I am an Assistant Professor of Neuroscience whose research is focused on the generation of offline, or “spontaneous", activity in the sleeping brain and its use to support learning in biological and artificial neural networks. I have a broad background in biophysics, computational neuroscience, and neuroscience-inspired artificial intelligence (neuroAI). I received my B.S. in Biochemistry from Northeastern University, my M.S. in Biophysics from Cornell University, my PhD in Neuroscience from New York University under the mentorship of Drs. Gyorgy Buzsaki and John Rinzel, and did postdoctoral work at the interface of neuroscience and artificial intelligence at McGill University and Mila, the Quebec AI Institute, with Drs. Adrien Peyrache and Blake Richards. In my research, I use biologically-inspired neural network models, neural data analysis, and work closely with experimental collaborators. I also have a strong interest in applied Philosophy of Science -- especially in understanding the use of computational models in neuroscience, and the interaction between mechanistic and normative approaches to studying neural systems.

Last Updated on August 07, 2025.

Appointments

Education & Training

Postdoctoral Researcher
McGill University / Mila - the Quebec AI Institute (2024)
PhD
New York University, Neural Science (2021)
MS
Cornell University, Biophysics (2014)
BS
Northeastern University, Biochemistry (2011)

Research

Overview

Like learning, sleep changes the brain to improve its future performance.
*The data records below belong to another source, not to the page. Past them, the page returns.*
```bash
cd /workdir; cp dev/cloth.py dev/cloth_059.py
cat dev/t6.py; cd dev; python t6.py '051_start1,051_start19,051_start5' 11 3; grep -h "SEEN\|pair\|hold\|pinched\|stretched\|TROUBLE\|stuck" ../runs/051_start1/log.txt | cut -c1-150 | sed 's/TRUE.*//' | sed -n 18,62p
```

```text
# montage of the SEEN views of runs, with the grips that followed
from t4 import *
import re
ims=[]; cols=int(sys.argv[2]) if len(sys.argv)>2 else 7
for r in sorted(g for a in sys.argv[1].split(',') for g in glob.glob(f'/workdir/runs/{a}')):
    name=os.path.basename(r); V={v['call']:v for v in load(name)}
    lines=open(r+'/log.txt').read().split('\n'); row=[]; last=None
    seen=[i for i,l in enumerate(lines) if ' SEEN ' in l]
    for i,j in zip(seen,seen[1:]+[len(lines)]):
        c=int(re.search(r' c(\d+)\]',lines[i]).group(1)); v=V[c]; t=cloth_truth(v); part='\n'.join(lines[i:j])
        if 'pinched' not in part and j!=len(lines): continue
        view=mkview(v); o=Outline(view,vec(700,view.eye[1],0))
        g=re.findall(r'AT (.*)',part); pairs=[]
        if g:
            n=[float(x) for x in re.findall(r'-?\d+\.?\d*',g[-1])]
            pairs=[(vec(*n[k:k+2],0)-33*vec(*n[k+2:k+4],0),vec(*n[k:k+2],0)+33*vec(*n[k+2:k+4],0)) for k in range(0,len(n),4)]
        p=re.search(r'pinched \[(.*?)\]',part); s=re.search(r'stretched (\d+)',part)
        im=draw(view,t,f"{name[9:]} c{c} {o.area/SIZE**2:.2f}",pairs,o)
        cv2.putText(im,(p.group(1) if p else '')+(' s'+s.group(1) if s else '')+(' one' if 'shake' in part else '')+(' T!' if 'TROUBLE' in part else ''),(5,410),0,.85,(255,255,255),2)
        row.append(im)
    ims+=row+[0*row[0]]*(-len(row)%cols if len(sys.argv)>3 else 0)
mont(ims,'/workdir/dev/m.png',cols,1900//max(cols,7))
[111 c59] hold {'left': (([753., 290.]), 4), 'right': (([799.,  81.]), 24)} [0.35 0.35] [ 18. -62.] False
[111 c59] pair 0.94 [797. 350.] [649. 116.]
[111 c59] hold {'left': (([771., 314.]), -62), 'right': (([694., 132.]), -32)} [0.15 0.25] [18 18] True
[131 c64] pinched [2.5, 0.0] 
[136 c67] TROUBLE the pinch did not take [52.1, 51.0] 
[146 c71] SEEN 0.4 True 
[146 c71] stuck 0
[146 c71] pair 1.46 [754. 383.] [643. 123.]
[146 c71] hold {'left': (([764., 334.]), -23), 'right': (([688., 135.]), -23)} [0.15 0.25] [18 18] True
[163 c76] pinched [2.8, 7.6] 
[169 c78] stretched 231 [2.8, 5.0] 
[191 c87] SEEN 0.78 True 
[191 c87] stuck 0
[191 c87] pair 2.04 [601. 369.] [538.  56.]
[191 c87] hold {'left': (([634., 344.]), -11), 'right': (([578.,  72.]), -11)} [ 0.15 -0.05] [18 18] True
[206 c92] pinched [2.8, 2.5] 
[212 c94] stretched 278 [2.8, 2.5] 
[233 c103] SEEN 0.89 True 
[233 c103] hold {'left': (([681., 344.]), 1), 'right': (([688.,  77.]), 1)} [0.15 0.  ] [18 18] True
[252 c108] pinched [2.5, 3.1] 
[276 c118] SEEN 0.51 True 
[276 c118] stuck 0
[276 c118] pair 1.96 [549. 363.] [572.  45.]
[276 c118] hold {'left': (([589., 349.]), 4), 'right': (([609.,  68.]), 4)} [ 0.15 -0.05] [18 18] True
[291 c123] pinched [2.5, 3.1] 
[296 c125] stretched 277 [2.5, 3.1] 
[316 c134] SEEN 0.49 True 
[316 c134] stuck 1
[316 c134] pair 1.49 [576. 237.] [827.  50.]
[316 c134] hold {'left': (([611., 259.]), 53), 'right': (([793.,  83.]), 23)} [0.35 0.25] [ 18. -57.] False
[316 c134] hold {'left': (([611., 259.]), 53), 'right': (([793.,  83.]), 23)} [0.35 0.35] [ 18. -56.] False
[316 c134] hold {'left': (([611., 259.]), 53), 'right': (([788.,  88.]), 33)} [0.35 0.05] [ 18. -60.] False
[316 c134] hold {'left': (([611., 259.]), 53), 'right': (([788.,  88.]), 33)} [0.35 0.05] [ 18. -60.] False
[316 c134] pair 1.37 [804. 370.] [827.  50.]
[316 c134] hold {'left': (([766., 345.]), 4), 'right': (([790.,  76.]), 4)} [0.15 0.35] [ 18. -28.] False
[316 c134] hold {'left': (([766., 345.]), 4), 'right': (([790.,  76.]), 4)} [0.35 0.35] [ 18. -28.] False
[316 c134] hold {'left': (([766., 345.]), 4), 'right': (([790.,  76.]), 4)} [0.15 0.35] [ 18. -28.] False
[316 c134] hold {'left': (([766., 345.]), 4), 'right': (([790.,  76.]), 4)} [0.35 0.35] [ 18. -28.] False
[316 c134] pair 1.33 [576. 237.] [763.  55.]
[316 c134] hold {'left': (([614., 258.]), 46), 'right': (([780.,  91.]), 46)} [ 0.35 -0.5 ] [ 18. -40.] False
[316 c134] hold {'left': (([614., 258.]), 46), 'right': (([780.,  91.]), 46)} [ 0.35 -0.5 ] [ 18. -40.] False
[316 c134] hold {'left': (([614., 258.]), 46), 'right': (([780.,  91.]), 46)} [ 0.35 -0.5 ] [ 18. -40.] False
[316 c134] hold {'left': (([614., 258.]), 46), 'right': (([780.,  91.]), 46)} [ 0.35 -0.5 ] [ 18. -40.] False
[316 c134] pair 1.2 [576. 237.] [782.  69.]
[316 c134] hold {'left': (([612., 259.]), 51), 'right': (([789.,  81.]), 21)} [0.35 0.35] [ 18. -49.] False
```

Unlike learning, these changes occur in the absence of overt behavior or sensory input. This “offline learning” thus contains a mystery: how does spontaneous neural activity, which is entirely self-organized, improve brain function? My lab aims to solve this mystery, and develop theories of offline learning that can be used to mimic its computational benefits in artificial neural networks and understand its disruption in neuropsychiatric disorders.

The sleeping brain contains a zoo of complex activity patterns, commonly called sleep oscillations, with rich representational content and emergent spatiotemporal dynamics that coordinate neuronal interactions within and between brain regions. One well-studied example is sharp wave-ripples (SWRs): high-frequency oscillations in the hippocampus during which neural activity simulates wake-like trajectories that “replay” previous experience. SWRs interact with sleep oscillations across the brain, most notably slow oscillations (SW) in the neocortex. Critically, SWR-SW interactions support the consolidation of recent experiences into long-term memory, and are disrupted in a number of neuropsychiatric disorders including schizophrenia, Alzheimer's disease, depression, epilepsy, and autism spectrum disorder.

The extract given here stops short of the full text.